Death Of A Pet May Trigger Long Term Grief In Children

Lori Ennis
by Lori Ennis
The hardest part of being a pet parent is that they don’t live long enough. For children, though, losing a pet may be especially hard, and may trigger longterm and profound grief.


The death of a family pet is hard on the whole family. Losing a furry family member is losing a family member, and each person deals with that grief uniquely.


Research supports, however, that the grief in children that’s triggered by the loss of a pet can be significant and profound, and can even lead to mental health issues even years after the death.


Related: Losing A Pet; Dealing With The Death Of Your Dog


Researchers with the Massachusetts General Hospital published a report in Eurpean Child & Adolescent Psychiatry that is one of the first to look at the mental health responses in children when a pet dies. Looking at survey data from 6,260 children participating gin the Avon Longitudinal Study of Parents and Children (ALSPAC) in Bristol, England, the researchers found pet death brought about significant and often prolonged grief in children.


The research team found that the association between exposure to a pet’s death and the grief and trauma children felt as a result occurred despite a child’s socio-economic status or prior traumas they may have already endured in their lives.

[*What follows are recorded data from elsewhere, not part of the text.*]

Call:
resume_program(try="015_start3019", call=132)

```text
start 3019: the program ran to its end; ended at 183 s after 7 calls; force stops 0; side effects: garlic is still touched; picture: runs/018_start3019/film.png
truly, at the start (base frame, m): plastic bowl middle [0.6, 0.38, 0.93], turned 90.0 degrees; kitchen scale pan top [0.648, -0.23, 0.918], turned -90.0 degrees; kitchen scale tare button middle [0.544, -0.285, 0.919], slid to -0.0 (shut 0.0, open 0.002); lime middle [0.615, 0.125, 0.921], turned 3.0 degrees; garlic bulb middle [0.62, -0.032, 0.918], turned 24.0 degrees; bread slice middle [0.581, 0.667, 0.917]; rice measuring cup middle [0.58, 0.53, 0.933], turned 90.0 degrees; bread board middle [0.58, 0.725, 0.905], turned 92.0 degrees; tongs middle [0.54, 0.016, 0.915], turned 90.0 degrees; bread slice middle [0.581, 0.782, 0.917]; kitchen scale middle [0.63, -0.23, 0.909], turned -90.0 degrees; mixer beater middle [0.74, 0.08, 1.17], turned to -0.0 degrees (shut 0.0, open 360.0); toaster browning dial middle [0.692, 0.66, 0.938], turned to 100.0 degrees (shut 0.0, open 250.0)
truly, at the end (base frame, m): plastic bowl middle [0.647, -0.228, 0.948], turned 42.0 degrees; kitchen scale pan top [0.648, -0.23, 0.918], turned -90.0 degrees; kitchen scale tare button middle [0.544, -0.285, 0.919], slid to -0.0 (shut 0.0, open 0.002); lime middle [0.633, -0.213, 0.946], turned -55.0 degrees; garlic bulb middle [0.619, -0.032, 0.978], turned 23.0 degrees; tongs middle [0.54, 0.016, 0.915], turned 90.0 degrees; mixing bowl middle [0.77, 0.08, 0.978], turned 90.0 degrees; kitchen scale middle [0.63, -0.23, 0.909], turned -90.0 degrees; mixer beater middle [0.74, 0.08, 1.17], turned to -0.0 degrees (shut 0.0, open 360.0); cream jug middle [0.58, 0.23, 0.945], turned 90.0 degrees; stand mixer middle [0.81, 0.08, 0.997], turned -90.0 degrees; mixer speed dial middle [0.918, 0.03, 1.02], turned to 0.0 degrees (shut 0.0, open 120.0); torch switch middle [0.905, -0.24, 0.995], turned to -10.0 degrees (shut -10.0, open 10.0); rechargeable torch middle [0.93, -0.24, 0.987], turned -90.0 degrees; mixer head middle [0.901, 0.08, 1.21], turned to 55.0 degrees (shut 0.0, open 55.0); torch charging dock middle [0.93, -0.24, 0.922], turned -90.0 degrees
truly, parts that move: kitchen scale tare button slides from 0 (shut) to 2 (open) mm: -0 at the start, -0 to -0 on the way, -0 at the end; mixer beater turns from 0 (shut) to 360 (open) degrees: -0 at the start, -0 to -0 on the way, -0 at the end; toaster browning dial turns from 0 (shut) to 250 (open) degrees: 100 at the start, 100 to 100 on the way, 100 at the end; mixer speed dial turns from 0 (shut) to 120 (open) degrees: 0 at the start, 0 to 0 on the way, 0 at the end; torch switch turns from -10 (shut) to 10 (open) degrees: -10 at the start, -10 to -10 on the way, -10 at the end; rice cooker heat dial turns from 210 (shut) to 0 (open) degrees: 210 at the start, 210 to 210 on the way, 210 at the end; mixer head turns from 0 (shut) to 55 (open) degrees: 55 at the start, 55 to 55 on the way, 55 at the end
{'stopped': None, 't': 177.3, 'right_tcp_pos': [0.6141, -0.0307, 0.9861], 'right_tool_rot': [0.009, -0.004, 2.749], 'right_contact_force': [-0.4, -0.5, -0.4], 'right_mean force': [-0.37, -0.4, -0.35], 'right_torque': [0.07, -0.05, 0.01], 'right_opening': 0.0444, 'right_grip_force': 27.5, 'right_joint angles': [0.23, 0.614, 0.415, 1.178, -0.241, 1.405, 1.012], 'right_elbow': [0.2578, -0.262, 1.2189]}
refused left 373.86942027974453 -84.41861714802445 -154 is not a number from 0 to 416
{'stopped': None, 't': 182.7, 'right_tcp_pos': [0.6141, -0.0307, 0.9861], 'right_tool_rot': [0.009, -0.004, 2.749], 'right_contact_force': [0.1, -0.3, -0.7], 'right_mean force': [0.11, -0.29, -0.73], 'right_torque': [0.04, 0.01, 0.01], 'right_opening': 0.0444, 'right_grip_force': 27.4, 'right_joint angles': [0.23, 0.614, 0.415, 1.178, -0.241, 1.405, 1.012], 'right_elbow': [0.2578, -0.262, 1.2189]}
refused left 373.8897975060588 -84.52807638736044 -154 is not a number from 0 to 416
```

Katherine Crawford is a Certified Genetic Counselor and the lead author of the study. She said that one of the first major losses a child will probably have in their life is the death of a pet, and that impact can be traumatic, particularly if the pet feels like a member of the family. Crawford says it’s imperative that clinicians and parents recognize the symptoms of their child’s grief, and take it seriously –not to brush it off as ‘just a dog.’


Related: How To Prepare For Your Dog’s Journey Across The Rainbow Bridge


The data showed that 63% of children with pets were exposed to the death of a pet by the time they were 7-years-old. Dr. Erin Dunn is a senior author of the study and said that that a child’s stage in life and even prior trauma didn’t diminish the association between the death of a pet and psychological symptoms occurring in the children.


The research team found that male children seemed to have more pronounced mental health distress after the loss of their pet, and that mental health impact and loss didn’t lessen based on when the pet died during childhood, how recently the pet had died or how many times the child experienced the death of a pet. Dr. Dunn says this highlights the strength and durability of the bond children form with pets even at very early ages, and how the loss can affect them even years later.


Crawford says that adults need to really pay attention to the feelings and emotions of their children after the death of a pet, and note if the feelings and emotions seem deeper or last longer than they might expect. This might represent complicated grief, and a child may benefit greatly in talking to someone either in a sympathetic or therapeutic way.


Though more research is needed to look at specifics of child grief and pet loss, parents, pediatricians and caregivers should take note and take the grief and any other psychological manifestations their children show seriously.


Because as we all know, it’s not ‘just a dog,’ or ‘just a cat.’ It’s a family member, and losing a family member hurts.